Yesterday I wrote that Republicans have a reasonable argument to make that their tax cut does not tilt in favor of the rich, but that it’s going too far to say that it tilts toward the middle class. Veronique de Rugy and Chris Edwards both take issue with my post. (Edwards thinks my post was directed at the two of them; I didn’t actually have them specifically in mind, but probably had some of their writings in the back of my head.)
They’re quite right that I used the wrong chart. This is actually two mistakes in one, since I wrote up a correction last night and then somehow failed to hit “publish” (I just did it). But using the right chart doesn’t make a material difference. Under a broad definition of the middle class (households with an income between $20,000 and $200,000), its share of the federal tax burden falls from 50.1 to 49.7 percent. Under a narrow definition (households making between $40,000 and $75,000), its share falls from 10.2 to 10 percent. This does not seem like a tilt toward the middle class worth writing about.
We do, however, have a real difference. Both de Rugy and Edwards suggest that it’s wrong to include payroll taxes as part of the taxes people pay because the bill is concerned with income taxes, not payroll taxes. It’s by excluding payroll taxes that they conclude there’s a significant tilt toward the middle class. I think this is a weird way of looking at the effect of the bill on tax burdens.
First of all, the bill actually does include a provision that is intended to offset payroll-tax liabilities. Second, the Senate considered, and rejected, an attempt to have the bill offset more payroll-tax liabilities. Third, doing tax-policy analysis this way would generate odd results.
So, for example, consider a bill that does nothing but eliminate the estate tax. Everybody understands that the direct benefits of this bill would accrue to inheritors of large estates.

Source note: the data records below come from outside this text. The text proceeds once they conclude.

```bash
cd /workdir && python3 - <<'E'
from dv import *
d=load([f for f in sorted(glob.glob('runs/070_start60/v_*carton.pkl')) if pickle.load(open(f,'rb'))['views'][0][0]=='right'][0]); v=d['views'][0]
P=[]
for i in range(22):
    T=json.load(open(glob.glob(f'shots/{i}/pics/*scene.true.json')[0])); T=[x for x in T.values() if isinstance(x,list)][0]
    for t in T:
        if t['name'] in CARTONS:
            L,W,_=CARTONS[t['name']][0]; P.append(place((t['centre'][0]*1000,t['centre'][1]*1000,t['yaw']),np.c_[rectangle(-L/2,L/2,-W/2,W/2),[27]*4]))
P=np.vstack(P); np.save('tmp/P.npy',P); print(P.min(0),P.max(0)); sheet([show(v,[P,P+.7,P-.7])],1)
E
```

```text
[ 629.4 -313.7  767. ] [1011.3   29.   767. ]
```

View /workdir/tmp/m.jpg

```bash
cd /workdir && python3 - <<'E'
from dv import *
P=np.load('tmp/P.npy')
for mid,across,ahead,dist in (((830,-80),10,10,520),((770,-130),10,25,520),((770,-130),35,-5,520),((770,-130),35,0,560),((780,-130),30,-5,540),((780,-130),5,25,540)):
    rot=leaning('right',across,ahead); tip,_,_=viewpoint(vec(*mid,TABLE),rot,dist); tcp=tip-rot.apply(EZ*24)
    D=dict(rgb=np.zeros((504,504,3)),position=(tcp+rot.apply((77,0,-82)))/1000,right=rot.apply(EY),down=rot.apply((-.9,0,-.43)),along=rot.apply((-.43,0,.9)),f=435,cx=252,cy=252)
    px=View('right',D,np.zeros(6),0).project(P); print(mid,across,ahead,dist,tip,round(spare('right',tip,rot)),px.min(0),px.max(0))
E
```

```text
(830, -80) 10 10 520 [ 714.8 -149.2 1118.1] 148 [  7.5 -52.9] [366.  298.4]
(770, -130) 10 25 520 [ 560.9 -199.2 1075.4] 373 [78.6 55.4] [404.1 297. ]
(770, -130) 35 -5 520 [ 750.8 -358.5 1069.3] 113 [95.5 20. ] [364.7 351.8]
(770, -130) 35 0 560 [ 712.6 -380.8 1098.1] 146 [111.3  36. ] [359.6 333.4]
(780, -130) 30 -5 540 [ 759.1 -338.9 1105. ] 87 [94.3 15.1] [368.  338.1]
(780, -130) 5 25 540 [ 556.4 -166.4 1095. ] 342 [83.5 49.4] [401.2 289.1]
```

Everybody understands that repeal of the estate tax would cause the middle class to pay a slightly larger share of the tax burden. Using the de Rugy/Edwards methodology–as Edwards uses it in this post–we would have to deny this obvious truth. We’d have to say, No, no, you can’t look at the total federal tax burden, because the bill concerns only the estate tax. And it repeals the estate tax equally for everyone. It’s an across-the-board tax cut!
I’d be for repealing the estate tax, but I wouldn’t jump through hoops to pretend that the distributional consequences are other than what they are. Republicans chose to cut taxes in a way that leaves the distribution of the total federal tax burden between middle-income and high-income households largely unchanged. It’s a defensible choice. It’s also the best way to describe what they did.